2006/06/05

Markets in China and their victims

I finally got around to contributing to The Protest again. This is my summary of what the market reforms have done to China and why massive opposition to them is unlikely to yield anything constructive.

for unknown reasons, the word "China" is not featured in the title

State Power, The Market and Oppression

China is a mess of contradictions. It has the most dynamic and fastest continually growing economy in the world. This economic expansion has lifted millions of people out of poverty and hunger and opened extraordinary new opportunities for millions more. Its cities are filled with construction cranes, new malls (including the biggest mall in the world) and all the luxuries available in the rich countries.

Yet social unrest is greater now than at any time since the Cultural Revolution of the late 1960s. According to government estimates, last year alone saw nearly 90,000 riots and demonstrations, a number that has grown rapidly in the last few years. Juxtaposed against the consumer opulence of the big cities is the appalling exploitation of restaurant staff, factory workers and construction crews, who work 12-hour shifts seven days a week for 40 cents an hour. These workers' employers house them in cramped dorm rooms and regularly interfere in their personal lives, setting curfews or threatening to fire them if they travel home to see their family on the lunar new year, China's most important holiday.

The sweeping market reforms of the last 27 years brought about these devastating contrasts. The government dismantled the planned economy — owned and operated completely by the state — and gradually imposed market forces and the profit motive. These reforms did solve many of the problems of the planned economy, such as an overemphasis on heavy industry, innumerable production bottlenecks, low productivity and allocative inefficiency.

Yet the market reforms also created a host of new social problems. Of all people, China's supposedly Marxist leadership should have foreseen that their reforms would entail increasing levels of worker exploitation, skyrocketing wealth inequality, rapidly expanding corruption and accepting a subordinate position in the global economy. Market-led development has also created innumerable severe environmental problems: China's cities are the most polluted in the world, its waterways are filled with industrial runoff, its forests are disappearing.

Of course we should avoid misplaced nostalgia for the prereform period. Aside from the clear economic problems with central planning, Chinese society before 1979 was highly repressive and imposed strict limits on freedoms of movement, speech, association, sexuality and job choice. Today these freedoms are still restricted in key ways, but the market reforms have helped to expand freedom in China, often in ways unintended by the officials responsible.

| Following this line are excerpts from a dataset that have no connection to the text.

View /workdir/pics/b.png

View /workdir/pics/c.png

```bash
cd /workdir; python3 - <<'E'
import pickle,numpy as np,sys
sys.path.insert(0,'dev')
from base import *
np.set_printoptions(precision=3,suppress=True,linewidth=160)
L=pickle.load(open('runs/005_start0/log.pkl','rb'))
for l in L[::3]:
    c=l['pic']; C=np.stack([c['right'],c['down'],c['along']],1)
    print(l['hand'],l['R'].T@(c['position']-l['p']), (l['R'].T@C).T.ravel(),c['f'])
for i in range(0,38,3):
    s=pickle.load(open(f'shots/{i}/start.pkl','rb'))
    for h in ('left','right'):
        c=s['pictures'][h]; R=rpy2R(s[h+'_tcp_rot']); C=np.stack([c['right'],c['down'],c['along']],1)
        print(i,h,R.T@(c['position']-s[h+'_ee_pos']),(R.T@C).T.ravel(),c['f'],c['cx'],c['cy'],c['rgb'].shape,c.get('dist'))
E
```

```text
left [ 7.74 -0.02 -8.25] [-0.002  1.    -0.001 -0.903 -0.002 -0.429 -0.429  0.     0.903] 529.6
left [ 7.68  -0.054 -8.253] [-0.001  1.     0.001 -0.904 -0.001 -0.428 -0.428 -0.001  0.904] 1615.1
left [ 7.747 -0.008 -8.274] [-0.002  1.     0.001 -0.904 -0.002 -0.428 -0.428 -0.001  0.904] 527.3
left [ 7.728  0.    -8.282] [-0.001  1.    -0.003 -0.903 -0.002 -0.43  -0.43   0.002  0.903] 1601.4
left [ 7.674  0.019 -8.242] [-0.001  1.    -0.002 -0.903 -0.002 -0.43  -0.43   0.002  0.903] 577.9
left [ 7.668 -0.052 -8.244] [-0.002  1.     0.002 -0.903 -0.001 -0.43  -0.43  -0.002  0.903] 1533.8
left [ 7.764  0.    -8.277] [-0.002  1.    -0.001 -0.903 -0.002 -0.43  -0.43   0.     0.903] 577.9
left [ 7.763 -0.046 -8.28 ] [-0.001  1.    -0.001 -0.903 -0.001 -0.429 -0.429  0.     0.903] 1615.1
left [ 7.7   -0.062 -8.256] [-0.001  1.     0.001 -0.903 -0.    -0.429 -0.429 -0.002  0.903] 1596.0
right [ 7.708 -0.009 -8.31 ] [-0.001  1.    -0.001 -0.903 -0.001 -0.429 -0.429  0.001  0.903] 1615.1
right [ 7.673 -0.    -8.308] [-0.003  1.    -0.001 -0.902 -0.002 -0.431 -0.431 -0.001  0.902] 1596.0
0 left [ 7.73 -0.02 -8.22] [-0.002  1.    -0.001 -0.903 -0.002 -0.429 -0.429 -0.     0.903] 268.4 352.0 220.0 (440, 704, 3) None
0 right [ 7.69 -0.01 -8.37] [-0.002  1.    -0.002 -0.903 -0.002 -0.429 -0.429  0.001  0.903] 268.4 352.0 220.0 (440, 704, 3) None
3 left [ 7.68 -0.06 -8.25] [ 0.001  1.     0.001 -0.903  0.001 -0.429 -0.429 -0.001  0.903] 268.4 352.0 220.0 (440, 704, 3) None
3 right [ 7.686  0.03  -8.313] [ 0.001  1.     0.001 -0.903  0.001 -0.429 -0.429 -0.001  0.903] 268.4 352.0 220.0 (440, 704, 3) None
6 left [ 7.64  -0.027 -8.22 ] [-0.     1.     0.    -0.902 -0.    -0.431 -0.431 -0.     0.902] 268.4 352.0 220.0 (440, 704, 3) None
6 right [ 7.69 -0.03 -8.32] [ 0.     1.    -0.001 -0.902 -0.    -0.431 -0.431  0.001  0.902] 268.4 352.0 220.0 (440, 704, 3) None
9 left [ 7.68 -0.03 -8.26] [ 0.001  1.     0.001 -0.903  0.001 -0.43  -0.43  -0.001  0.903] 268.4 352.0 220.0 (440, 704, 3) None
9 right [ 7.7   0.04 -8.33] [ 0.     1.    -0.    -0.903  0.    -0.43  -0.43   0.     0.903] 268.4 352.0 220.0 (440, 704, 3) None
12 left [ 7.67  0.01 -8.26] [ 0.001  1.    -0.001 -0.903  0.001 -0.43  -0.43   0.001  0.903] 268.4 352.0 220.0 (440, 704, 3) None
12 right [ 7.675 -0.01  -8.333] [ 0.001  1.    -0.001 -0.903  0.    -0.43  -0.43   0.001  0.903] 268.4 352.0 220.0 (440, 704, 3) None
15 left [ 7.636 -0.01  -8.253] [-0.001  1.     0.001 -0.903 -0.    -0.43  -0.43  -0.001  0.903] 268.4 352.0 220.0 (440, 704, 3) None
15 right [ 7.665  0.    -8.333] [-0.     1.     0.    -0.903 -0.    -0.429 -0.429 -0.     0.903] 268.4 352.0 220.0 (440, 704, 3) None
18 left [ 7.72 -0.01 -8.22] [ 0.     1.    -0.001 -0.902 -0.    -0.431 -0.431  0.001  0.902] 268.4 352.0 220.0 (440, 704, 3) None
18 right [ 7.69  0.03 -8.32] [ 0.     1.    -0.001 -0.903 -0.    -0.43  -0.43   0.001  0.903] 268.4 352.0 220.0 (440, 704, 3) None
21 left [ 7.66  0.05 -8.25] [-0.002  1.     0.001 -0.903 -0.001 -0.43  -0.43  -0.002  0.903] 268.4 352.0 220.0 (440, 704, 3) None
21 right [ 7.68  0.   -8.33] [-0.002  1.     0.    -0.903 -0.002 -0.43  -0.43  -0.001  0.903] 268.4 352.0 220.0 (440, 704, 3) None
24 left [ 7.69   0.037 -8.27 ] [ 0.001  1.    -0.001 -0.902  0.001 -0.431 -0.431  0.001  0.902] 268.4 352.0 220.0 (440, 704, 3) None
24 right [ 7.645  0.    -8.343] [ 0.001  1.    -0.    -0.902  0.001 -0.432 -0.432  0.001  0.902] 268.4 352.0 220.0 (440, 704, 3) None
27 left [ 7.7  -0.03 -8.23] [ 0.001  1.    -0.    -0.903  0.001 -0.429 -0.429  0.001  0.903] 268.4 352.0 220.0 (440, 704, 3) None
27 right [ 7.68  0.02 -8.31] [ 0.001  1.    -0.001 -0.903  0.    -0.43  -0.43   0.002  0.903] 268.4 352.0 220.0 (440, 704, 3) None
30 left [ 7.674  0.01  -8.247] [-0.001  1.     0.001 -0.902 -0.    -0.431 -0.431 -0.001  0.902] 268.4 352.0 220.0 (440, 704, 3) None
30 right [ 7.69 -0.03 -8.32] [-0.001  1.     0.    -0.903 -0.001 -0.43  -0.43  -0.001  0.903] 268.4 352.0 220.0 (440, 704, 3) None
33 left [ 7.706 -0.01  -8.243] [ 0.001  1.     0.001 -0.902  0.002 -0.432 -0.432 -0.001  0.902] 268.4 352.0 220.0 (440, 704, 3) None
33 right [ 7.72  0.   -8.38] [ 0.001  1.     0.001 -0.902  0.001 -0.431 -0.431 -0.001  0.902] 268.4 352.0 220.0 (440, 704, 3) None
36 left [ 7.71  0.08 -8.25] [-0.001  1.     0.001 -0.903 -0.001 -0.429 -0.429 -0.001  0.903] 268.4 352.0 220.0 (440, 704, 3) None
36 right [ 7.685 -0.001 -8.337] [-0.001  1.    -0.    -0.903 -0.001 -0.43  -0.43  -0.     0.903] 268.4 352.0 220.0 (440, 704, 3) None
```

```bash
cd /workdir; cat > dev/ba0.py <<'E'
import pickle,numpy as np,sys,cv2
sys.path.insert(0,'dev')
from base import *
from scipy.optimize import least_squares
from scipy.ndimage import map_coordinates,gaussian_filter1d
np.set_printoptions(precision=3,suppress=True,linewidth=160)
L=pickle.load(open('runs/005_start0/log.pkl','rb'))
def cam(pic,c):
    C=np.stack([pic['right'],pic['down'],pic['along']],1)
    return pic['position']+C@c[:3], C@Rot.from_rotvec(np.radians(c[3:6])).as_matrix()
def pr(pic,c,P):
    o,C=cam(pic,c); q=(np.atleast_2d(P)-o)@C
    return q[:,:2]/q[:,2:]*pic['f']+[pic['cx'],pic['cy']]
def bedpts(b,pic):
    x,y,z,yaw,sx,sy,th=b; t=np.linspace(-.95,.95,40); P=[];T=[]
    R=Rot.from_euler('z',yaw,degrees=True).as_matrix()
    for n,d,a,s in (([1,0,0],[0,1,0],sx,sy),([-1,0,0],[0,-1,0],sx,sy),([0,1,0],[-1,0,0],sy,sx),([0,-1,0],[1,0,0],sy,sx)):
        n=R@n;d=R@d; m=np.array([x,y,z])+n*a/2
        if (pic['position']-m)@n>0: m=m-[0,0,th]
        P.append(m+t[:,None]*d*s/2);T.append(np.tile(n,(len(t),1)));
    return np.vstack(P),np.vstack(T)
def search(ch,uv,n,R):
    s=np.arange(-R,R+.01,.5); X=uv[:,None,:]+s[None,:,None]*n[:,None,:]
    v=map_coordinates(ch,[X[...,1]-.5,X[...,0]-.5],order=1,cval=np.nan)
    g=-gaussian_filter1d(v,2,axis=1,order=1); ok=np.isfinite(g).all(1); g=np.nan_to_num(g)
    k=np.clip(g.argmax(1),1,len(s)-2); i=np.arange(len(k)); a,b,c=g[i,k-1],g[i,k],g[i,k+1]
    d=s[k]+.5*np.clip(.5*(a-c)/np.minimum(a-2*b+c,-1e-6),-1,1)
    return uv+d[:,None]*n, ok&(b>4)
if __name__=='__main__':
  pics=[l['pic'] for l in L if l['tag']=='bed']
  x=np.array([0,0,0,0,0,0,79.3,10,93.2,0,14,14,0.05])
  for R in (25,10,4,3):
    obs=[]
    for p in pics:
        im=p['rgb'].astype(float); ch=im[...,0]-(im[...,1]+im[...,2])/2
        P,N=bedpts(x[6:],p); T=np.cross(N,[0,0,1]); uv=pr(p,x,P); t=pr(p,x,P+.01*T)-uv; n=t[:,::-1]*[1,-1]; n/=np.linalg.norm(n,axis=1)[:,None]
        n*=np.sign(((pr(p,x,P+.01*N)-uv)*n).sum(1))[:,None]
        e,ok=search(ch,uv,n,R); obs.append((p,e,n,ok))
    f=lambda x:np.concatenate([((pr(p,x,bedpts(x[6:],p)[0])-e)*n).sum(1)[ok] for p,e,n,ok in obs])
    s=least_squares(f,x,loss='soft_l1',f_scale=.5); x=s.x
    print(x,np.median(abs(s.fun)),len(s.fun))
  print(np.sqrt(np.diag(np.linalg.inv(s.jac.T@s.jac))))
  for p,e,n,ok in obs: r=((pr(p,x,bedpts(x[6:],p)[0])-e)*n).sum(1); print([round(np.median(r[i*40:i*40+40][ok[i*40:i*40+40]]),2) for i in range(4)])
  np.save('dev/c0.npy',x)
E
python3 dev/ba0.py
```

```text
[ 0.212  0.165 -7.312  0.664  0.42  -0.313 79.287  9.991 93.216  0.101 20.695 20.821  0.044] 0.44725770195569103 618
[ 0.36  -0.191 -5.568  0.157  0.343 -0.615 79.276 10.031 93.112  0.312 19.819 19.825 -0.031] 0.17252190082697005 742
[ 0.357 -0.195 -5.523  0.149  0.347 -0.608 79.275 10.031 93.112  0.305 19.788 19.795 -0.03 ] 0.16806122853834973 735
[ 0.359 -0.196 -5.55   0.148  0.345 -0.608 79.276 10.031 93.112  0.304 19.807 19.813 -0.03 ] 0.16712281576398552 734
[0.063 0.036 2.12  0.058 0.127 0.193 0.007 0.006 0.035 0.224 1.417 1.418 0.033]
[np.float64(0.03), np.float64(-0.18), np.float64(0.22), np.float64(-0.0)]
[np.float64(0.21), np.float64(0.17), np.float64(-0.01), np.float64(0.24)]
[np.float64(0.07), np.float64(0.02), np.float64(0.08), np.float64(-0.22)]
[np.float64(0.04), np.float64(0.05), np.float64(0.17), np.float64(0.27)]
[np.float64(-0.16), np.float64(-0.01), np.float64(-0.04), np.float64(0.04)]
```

Yet neither should we succumb to the kind of free market boosterism so common in the Chinese and Western media. The reforms may have increased freedom, but they have done so in deeply unequal ways and often with ambiguous results. Peasants are now free to leave the land and move to the cities — where they become second-class citizens and highly exploited workers. People are free to pick their own jobs, but what exactly are their choices? For the millions of rural migrants to the cities, their choice is between one kind of degrading work or another, all for pittance wages with no job security or healthcare and no access to education for their children.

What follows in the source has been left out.